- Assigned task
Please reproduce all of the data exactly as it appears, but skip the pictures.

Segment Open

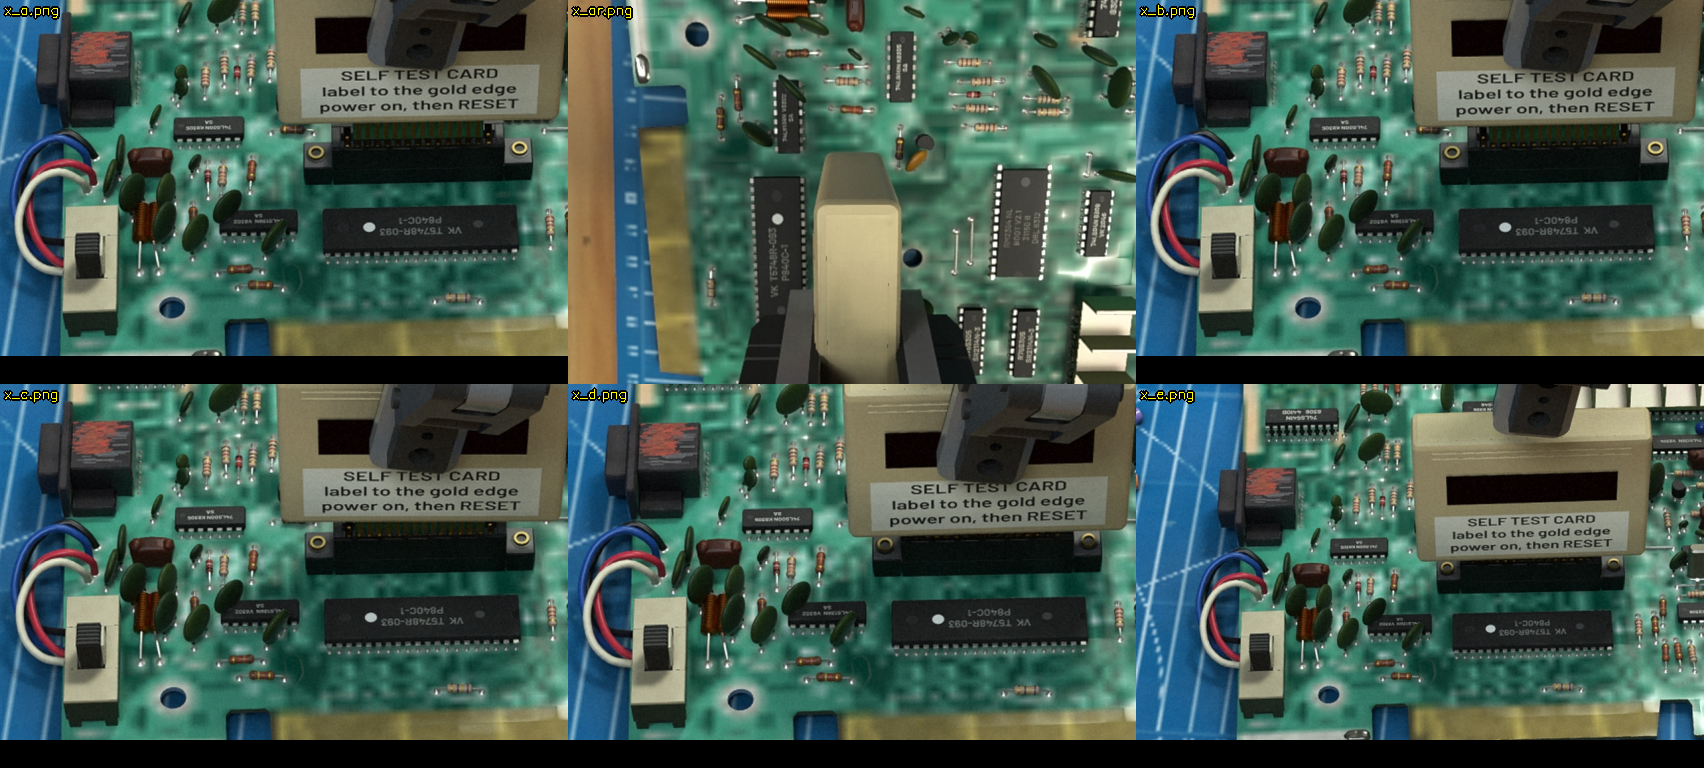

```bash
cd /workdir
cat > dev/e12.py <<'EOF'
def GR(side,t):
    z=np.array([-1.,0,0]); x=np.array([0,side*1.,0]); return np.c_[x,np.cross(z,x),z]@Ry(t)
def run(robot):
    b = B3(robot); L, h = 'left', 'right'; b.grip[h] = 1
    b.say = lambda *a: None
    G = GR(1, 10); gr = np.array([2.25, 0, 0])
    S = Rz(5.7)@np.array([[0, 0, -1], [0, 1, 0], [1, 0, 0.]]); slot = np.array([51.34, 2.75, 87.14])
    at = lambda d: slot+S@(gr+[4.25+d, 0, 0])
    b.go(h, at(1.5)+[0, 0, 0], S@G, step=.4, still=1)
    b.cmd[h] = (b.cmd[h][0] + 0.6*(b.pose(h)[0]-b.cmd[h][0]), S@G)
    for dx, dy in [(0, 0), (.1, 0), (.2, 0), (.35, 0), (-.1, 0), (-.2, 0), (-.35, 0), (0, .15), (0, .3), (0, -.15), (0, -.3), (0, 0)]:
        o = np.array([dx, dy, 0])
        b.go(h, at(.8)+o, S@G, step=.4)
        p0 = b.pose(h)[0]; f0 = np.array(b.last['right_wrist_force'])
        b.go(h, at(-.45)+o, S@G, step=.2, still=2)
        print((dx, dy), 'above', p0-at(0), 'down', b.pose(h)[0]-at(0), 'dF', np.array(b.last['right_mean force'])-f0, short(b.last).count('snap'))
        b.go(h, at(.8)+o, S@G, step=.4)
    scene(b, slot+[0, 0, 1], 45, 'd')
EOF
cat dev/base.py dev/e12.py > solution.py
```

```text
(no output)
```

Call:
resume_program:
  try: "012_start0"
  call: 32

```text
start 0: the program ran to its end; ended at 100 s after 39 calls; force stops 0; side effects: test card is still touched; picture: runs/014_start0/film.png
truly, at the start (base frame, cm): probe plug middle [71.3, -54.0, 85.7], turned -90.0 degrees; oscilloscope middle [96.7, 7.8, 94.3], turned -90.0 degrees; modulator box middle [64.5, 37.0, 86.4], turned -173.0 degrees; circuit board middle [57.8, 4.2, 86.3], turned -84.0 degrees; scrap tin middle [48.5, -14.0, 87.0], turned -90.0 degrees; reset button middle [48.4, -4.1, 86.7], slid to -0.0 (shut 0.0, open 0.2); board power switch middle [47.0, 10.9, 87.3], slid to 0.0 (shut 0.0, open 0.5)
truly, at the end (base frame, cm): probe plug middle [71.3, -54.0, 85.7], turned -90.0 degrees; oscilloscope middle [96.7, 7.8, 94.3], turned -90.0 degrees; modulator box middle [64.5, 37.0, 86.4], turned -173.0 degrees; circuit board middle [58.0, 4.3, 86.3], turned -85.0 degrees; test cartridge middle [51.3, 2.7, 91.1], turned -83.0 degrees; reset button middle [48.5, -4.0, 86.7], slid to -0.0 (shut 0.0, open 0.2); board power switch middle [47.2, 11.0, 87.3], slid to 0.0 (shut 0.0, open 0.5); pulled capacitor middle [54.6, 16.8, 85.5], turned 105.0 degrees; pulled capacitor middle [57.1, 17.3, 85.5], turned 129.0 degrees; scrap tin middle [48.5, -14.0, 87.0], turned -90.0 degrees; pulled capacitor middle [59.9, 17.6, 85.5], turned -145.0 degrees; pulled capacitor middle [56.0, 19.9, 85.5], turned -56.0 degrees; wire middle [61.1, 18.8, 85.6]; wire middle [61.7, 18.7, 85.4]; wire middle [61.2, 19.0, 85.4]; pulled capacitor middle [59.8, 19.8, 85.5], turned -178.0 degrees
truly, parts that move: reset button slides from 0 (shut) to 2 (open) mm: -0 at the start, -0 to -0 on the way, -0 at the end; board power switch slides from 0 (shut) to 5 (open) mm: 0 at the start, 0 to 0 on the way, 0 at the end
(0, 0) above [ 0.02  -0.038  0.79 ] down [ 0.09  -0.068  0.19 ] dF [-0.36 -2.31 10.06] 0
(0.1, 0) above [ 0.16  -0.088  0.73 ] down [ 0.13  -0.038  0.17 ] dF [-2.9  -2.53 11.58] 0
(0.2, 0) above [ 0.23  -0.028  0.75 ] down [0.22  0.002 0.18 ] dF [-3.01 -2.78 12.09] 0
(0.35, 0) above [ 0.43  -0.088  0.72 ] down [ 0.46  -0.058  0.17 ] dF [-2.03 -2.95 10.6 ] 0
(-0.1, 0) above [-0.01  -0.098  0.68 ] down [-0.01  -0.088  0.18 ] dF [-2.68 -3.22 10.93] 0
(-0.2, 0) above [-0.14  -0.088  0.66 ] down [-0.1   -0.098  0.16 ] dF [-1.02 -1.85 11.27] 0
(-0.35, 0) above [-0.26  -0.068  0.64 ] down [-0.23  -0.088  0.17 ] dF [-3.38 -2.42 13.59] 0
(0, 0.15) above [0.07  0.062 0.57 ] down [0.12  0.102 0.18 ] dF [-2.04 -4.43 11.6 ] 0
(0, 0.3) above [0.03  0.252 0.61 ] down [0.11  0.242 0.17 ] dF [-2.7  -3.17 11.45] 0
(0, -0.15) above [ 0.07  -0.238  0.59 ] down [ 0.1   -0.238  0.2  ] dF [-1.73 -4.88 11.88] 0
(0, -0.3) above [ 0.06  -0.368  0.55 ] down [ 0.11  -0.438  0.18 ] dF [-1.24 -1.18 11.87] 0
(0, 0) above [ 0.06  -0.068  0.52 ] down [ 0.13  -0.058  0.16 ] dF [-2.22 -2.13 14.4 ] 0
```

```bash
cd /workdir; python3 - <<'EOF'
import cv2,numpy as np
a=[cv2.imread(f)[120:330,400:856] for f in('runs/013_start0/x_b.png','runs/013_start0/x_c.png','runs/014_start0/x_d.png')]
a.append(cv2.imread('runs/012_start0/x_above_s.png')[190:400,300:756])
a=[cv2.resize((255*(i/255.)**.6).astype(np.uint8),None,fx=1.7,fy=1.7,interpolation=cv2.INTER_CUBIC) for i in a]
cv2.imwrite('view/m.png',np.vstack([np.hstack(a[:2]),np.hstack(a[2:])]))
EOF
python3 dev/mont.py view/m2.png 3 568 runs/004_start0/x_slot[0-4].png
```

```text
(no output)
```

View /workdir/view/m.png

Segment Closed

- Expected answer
```bash
cd /workdir
cat > dev/e12.py <<'EOF'
def GR(side,t):
    z=np.array([-1.,0,0]); x=np.array([0,side*1.,0]); return np.c_[x,np.cross(z,x),z]@Ry(t)
def run(robot):
    b = B3(robot); L, h = 'left', 'right'; b.grip[h] = 1
    b.say = lambda *a: None
    G = GR(1, 10); gr = np.array([2.25, 0, 0])
    S = Rz(5.7)@np.array([[0, 0, -1], [0, 1, 0], [1, 0, 0.]]); slot = np.array([51.34, 2.75, 87.14])
    at = lambda d: slot+S@(gr+[4.25+d, 0, 0])
    b.go(h, at(1.5)+[0, 0, 0], S@G, step=.4, still=1)
    b.cmd[h] = (b.cmd[h][0] + 0.6*(b.pose(h)[0]-b.cmd[h][0]), S@G)
    for dx, dy in [(0, 0), (.1, 0), (.2, 0), (.35, 0), (-.1, 0), (-.2, 0), (-.35, 0), (0, .15), (0, .3), (0, -.15), (0, -.3), (0, 0)]:
        o = np.array([dx, dy, 0])
        b.go(h, at(.8)+o, S@G, step=.4)
        p0 = b.pose(h)[0]; f0 = np.array(b.last['right_wrist_force'])
        b.go(h, at(-.45)+o, S@G, step=.2, still=2)
        print((dx, dy), 'above', p0-at(0), 'down', b.pose(h)[0]-at(0), 'dF', np.array(b.last['right_mean force'])-f0, short(b.last).count('snap'))
        b.go(h, at(.8)+o, S@G, step=.4)
    scene(b, slot+[0, 0, 1], 45, 'd')
EOF
cat dev/base.py dev/e12.py > solution.py
```

```text
(no output)
```

Call:
resume_program:
  try: "012_start0"
  call: 32

```text
start 0: the program ran to its end; ended at 100 s after 39 calls; force stops 0; side effects: test card is still touched; picture: runs/014_start0/film.png
truly, at the start (base frame, cm): probe plug middle [71.3, -54.0, 85.7], turned -90.0 degrees; oscilloscope middle [96.7, 7.8, 94.3], turned -90.0 degrees; modulator box middle [64.5, 37.0, 86.4], turned -173.0 degrees; circuit board middle [57.8, 4.2, 86.3], turned -84.0 degrees; scrap tin middle [48.5, -14.0, 87.0], turned -90.0 degrees; reset button middle [48.4, -4.1, 86.7], slid to -0.0 (shut 0.0, open 0.2); board power switch middle [47.0, 10.9, 87.3], slid to 0.0 (shut 0.0, open 0.5)
truly, at the end (base frame, cm): probe plug middle [71.3, -54.0, 85.7], turned -90.0 degrees; oscilloscope middle [96.7, 7.8, 94.3], turned -90.0 degrees; modulator box middle [64.5, 37.0, 86.4], turned -173.0 degrees; circuit board middle [58.0, 4.3, 86.3], turned -85.0 degrees; test cartridge middle [51.3, 2.7, 91.1], turned -83.0 degrees; reset button middle [48.5, -4.0, 86.7], slid to -0.0 (shut 0.0, open 0.2); board power switch middle [47.2, 11.0, 87.3], slid to 0.0 (shut 0.0, open 0.5); pulled capacitor middle [54.6, 16.8, 85.5], turned 105.0 degrees; pulled capacitor middle [57.1, 17.3, 85.5], turned 129.0 degrees; scrap tin middle [48.5, -14.0, 87.0], turned -90.0 degrees; pulled capacitor middle [59.9, 17.6, 85.5], turned -145.0 degrees; pulled capacitor middle [56.0, 19.9, 85.5], turned -56.0 degrees; wire middle [61.1, 18.8, 85.6]; wire middle [61.7, 18.7, 85.4]; wire middle [61.2, 19.0, 85.4]; pulled capacitor middle [59.8, 19.8, 85.5], turned -178.0 degrees
truly, parts that move: reset button slides from 0 (shut) to 2 (open) mm: -0 at the start, -0 to -0 on the way, -0 at the end; board power switch slides from 0 (shut) to 5 (open) mm: 0 at the start, 0 to 0 on the way, 0 at the end
(0, 0) above [ 0.02  -0.038  0.79 ] down [ 0.09  -0.068  0.19 ] dF [-0.36 -2.31 10.06] 0
(0.1, 0) above [ 0.16  -0.088  0.73 ] down [ 0.13  -0.038  0.17 ] dF [-2.9  -2.53 11.58] 0
(0.2, 0) above [ 0.23  -0.028  0.75 ] down [0.22  0.002 0.18 ] dF [-3.01 -2.78 12.09] 0
(0.35, 0) above [ 0.43  -0.088  0.72 ] down [ 0.46  -0.058  0.17 ] dF [-2.03 -2.95 10.6 ] 0
(-0.1, 0) above [-0.01  -0.098  0.68 ] down [-0.01  -0.088  0.18 ] dF [-2.68 -3.22 10.93] 0
(-0.2, 0) above [-0.14  -0.088  0.66 ] down [-0.1   -0.098  0.16 ] dF [-1.02 -1.85 11.27] 0
(-0.35, 0) above [-0.26  -0.068  0.64 ] down [-0.23  -0.088  0.17 ] dF [-3.38 -2.42 13.59] 0
(0, 0.15) above [0.07  0.062 0.57 ] down [0.12  0.102 0.18 ] dF [-2.04 -4.43 11.6 ] 0
(0, 0.3) above [0.03  0.252 0.61 ] down [0.11  0.242 0.17 ] dF [-2.7  -3.17 11.45] 0
(0, -0.15) above [ 0.07  -0.238  0.59 ] down [ 0.1   -0.238  0.2  ] dF [-1.73 -4.88 11.88] 0
(0, -0.3) above [ 0.06  -0.368  0.55 ] down [ 0.11  -0.438  0.18 ] dF [-1.24 -1.18 11.87] 0
(0, 0) above [ 0.06  -0.068  0.52 ] down [ 0.13  -0.058  0.16 ] dF [-2.22 -2.13 14.4 ] 0
```

```bash
cd /workdir; python3 - <<'EOF'
import cv2,numpy as np
a=[cv2.imread(f)[120:330,400:856] for f in('runs/013_start0/x_b.png','runs/013_start0/x_c.png','runs/014_start0/x_d.png')]
a.append(cv2.imread('runs/012_start0/x_above_s.png')[190:400,300:756])
a=[cv2.resize((255*(i/255.)**.6).astype(np.uint8),None,fx=1.7,fy=1.7,interpolation=cv2.INTER_CUBIC) for i in a]
cv2.imwrite('view/m.png',np.vstack([np.hstack(a[:2]),np.hstack(a[2:])]))
EOF
python3 dev/mont.py view/m2.png 3 568 runs/004_start0/x_slot[0-4].png
```

```text
(no output)
```

View /workdir/view/m.png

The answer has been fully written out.